Always planning my narrow escape

Always planning my narrow escape September 11, 2015

Mike Huckabee’s understanding of history, the Constitution, and basic civics isn’t even three-fifths correct. Huckabee’s culture-warrior shtick requires him to defend the indefensible, so it’s not surprising he winds up tying himself up in knots trying to make sense of his own rhetorical nonsense, but it’s fascinating sometimes to watch his weird ideology unspool and unravel as he tries to chase the implications of his own assertions to their increasingly strange conclusions. As Libby Anne puts it, “Mike Huckabee (Apparently) Thinks the 14th Amendment Applies to Fetuses But Not to Black People.

Huckabee is on firmer ground when he just sticks to making up complete lies about Abraham Lincoln.

• Lorrie Moore offers a postmortem on the disappointing second season of True Detective. Let me just repeat what I said about this season of the show after the first two episodes: Watch Terriers instead.

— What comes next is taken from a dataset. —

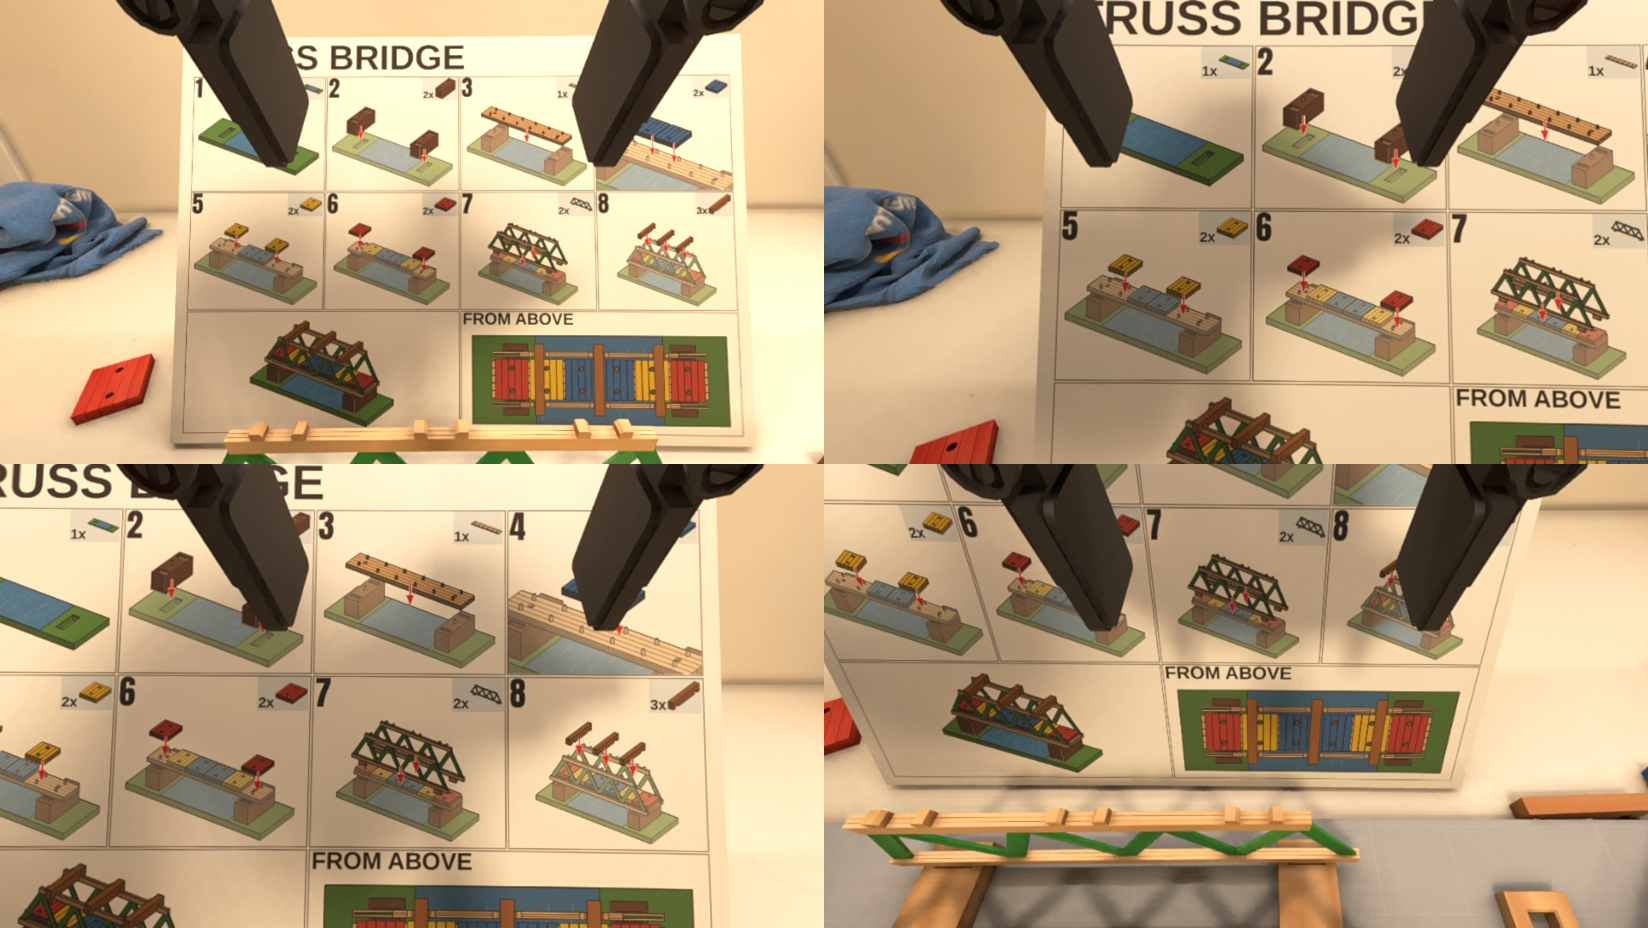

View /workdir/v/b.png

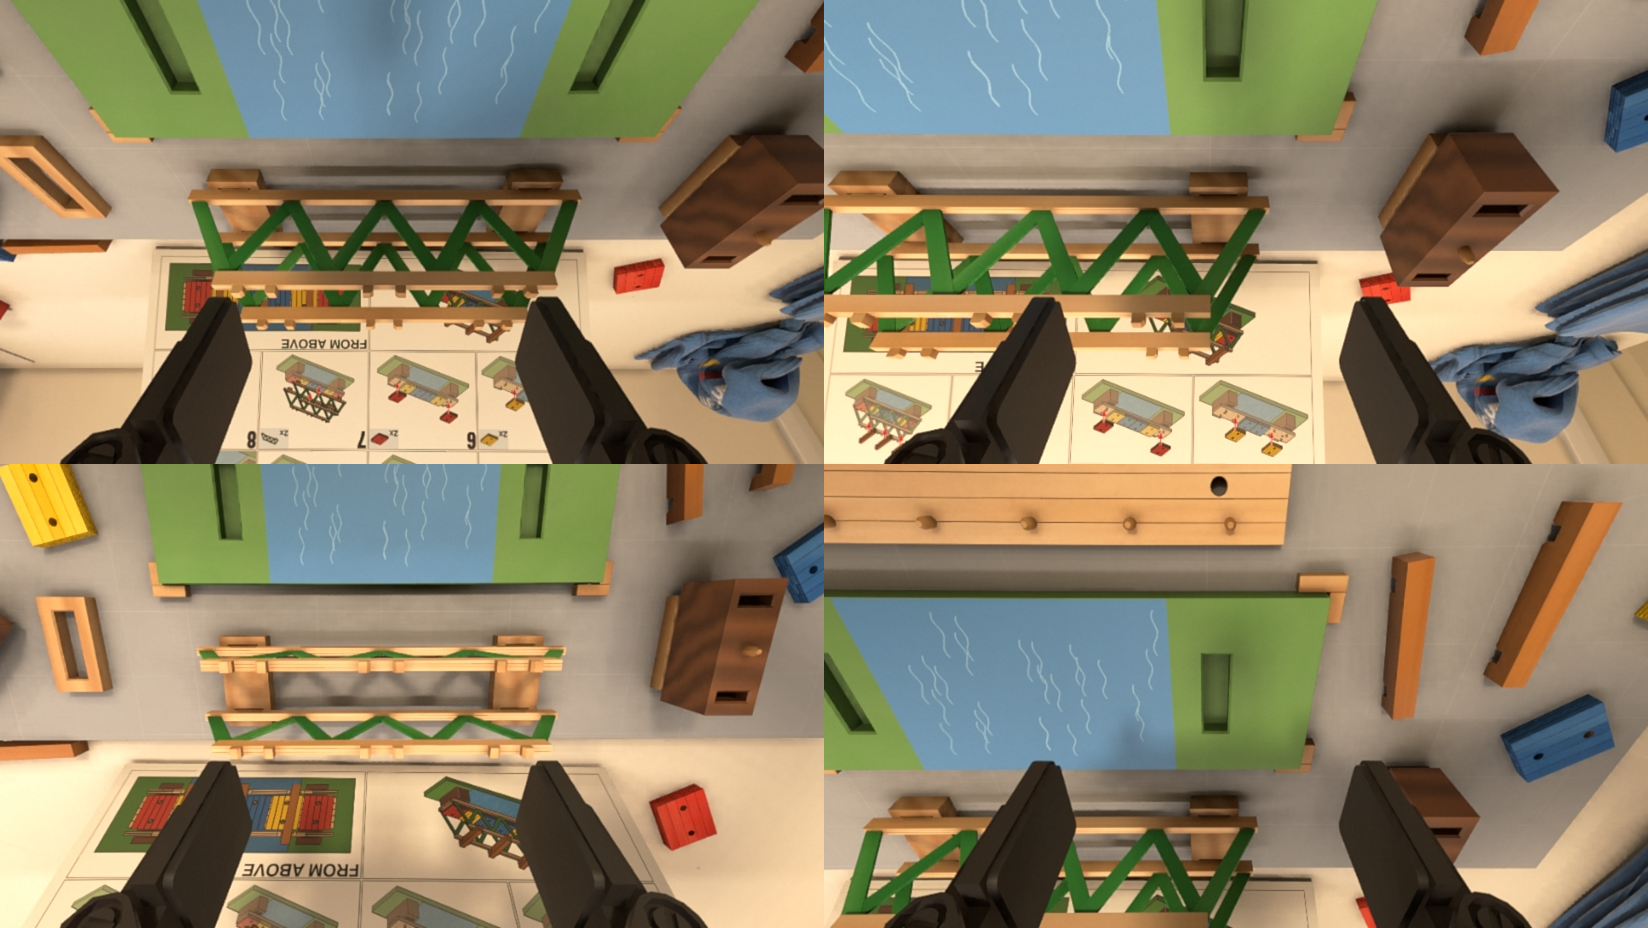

It has a very similar setting and plot, but it succeeds in every way that True Detective’s Southern California incarnation fails. Plus: Donal Logue.

The single glorious season of Terriers is still streaming on Netflix. As the lowest-rated original program in the history of the FX Network, it didn’t earn a second season, but it still wants and deserves one. Here’s hoping that Netflix or Amazon or one of the other new non-network production companies will realize that soon and we’ll get to find out what happens after Britt gets out of prison.

• Taking another swing here: “This mountain is sacred to our people,” the elder says. Do you take this to mean the mountain is: A) Not to be questioned? or B) Not for sale or rent at any price? I’m inclined to go with “B.” And I’m inclined to think that “A” is just … odd.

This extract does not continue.